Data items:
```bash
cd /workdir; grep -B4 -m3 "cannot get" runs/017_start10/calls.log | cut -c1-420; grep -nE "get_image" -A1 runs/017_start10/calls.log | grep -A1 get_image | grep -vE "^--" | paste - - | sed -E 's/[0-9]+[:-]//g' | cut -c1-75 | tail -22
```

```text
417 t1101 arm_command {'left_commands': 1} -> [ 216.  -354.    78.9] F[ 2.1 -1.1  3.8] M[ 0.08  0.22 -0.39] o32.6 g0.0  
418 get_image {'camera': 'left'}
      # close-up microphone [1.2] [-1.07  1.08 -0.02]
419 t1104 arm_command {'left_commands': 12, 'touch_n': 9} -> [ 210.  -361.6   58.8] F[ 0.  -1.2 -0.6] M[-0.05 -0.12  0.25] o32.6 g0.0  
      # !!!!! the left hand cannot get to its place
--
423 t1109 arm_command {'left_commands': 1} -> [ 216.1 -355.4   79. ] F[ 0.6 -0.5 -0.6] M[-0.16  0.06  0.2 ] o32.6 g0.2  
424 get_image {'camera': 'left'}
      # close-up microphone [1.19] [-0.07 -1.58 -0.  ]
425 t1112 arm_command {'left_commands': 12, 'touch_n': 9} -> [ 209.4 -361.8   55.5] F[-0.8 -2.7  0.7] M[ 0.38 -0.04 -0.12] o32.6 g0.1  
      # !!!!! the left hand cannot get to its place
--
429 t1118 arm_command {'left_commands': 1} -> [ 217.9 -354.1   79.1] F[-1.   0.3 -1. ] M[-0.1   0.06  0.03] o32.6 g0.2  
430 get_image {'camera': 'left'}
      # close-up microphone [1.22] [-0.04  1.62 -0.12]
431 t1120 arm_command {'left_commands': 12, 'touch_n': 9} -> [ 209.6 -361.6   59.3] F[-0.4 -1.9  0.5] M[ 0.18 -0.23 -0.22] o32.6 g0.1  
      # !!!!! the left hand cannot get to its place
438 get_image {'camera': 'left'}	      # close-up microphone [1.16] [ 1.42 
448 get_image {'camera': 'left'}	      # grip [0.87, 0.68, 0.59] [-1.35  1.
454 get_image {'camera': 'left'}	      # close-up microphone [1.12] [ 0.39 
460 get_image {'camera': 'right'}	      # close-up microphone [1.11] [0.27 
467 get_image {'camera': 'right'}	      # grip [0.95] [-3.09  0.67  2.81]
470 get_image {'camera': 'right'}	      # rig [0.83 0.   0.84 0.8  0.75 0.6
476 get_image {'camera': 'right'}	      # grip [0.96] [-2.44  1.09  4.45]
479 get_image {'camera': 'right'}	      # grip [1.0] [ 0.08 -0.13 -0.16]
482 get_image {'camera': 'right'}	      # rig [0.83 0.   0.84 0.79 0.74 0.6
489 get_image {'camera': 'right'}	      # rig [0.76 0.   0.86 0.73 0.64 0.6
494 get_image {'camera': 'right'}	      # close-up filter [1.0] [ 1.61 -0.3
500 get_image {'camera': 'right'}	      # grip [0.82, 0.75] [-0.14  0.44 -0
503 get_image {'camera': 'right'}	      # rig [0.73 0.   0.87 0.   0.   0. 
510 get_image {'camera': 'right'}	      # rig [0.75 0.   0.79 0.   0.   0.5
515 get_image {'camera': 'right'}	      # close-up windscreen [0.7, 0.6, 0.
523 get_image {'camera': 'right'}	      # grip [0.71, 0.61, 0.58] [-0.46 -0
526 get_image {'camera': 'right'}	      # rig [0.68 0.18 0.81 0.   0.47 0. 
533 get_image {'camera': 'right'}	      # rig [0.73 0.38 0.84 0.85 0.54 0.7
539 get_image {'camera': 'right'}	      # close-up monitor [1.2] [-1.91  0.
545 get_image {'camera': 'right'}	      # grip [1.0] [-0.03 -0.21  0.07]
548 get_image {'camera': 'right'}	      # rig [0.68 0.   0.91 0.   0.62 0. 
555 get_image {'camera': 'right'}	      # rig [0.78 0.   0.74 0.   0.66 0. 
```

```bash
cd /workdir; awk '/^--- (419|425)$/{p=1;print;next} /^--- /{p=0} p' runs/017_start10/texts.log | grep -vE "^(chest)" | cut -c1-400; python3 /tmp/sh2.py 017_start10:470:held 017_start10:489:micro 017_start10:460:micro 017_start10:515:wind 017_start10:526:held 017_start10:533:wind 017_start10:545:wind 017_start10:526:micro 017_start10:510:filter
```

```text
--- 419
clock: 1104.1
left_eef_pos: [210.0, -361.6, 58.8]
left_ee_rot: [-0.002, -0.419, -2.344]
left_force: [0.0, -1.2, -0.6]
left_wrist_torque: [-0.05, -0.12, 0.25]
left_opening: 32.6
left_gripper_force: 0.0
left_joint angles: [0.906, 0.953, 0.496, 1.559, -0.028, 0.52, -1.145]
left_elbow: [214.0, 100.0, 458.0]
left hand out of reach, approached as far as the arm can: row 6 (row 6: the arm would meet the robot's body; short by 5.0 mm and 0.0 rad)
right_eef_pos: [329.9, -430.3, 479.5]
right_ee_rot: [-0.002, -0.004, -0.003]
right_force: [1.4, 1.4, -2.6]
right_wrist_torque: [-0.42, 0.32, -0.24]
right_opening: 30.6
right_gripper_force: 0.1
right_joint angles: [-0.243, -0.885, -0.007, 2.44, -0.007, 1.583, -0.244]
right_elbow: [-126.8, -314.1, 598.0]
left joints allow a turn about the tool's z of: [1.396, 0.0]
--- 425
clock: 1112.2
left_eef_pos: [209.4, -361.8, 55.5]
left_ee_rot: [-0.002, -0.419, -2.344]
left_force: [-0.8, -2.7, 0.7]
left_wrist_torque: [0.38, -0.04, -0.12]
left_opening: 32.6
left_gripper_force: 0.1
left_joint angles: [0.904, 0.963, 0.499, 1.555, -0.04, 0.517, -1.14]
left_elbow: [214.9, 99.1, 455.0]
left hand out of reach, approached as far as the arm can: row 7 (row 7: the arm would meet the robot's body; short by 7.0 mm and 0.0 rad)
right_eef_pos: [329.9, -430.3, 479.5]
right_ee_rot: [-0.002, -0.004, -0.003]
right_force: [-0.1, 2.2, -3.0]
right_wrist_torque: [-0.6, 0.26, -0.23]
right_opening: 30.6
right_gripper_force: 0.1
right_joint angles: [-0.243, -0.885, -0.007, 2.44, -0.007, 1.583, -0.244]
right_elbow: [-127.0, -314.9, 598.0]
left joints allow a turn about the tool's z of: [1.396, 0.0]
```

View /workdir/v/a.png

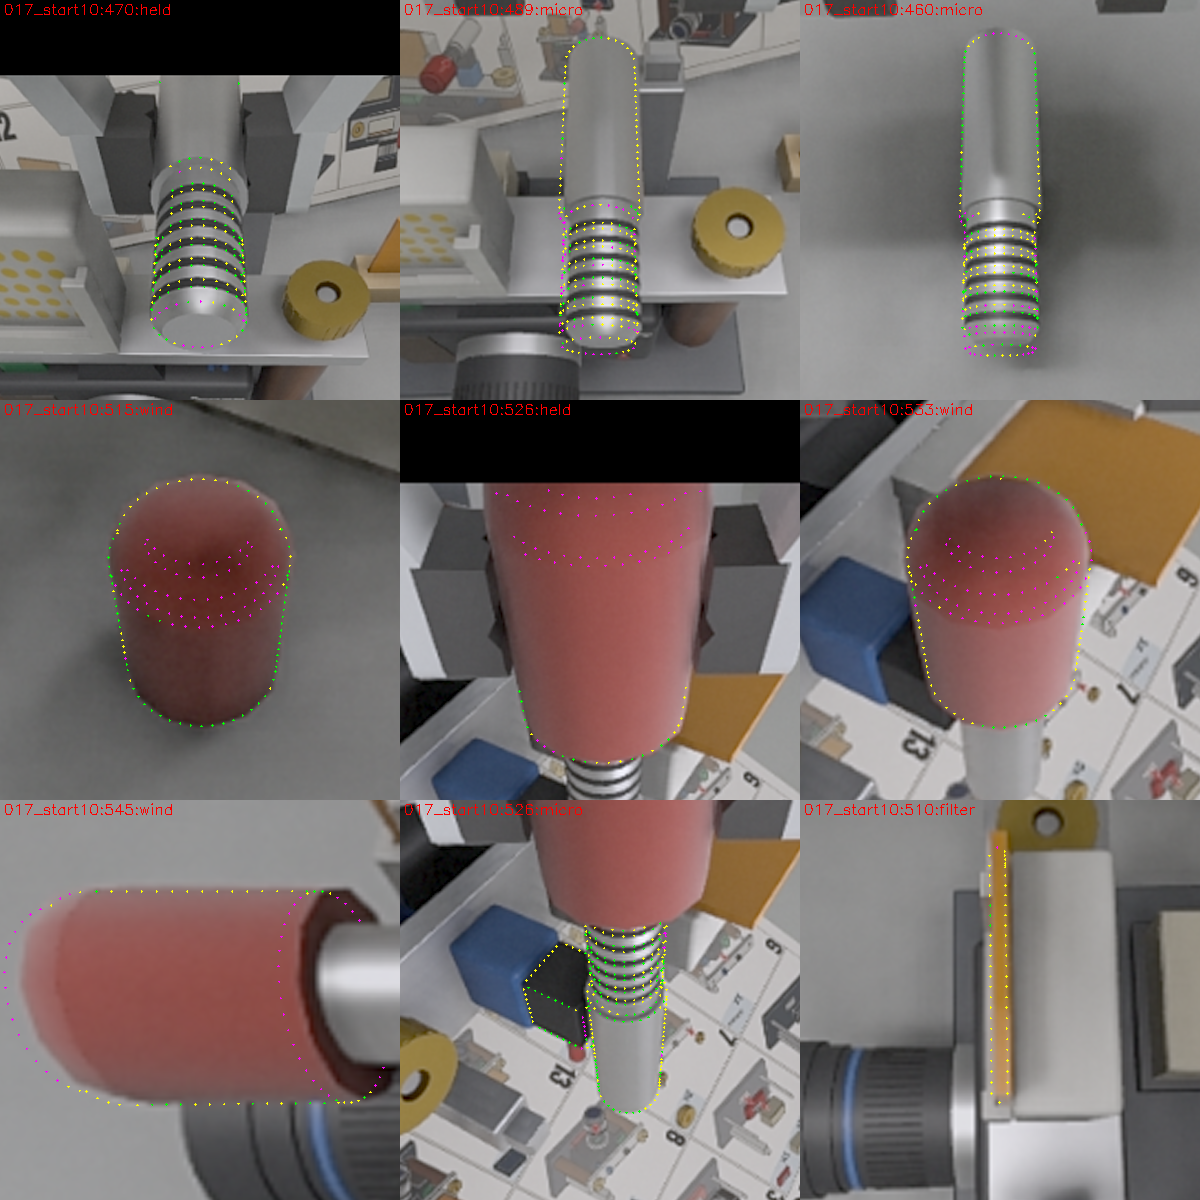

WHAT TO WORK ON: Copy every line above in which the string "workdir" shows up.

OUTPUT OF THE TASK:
cd /workdir; grep -B4 -m3 "cannot get" runs/017_start10/calls.log | cut -c1-420; grep -nE "get_image" -A1 runs/017_start10/calls.log | grep -A1 get_image | grep -vE "^--" | paste - - | sed -E 's/[0-9]+[:-]//g' | cut -c1-75 | tail -22
cd /workdir; awk '/^--- (419|425)$/{p=1;print;next} /^--- /{p=0} p' runs/017_start10/texts.log | grep -vE "^(chest)" | cut -c1-400; python3 /tmp/sh2.py 017_start10:470:held 017_start10:489:micro 017_start10:460:micro 017_start10:515:wind 017_start10:526:held 017_start10:533:wind 017_start10:545:wind 017_start10:526:micro 017_start10:510:filter
View /workdir/v/a.png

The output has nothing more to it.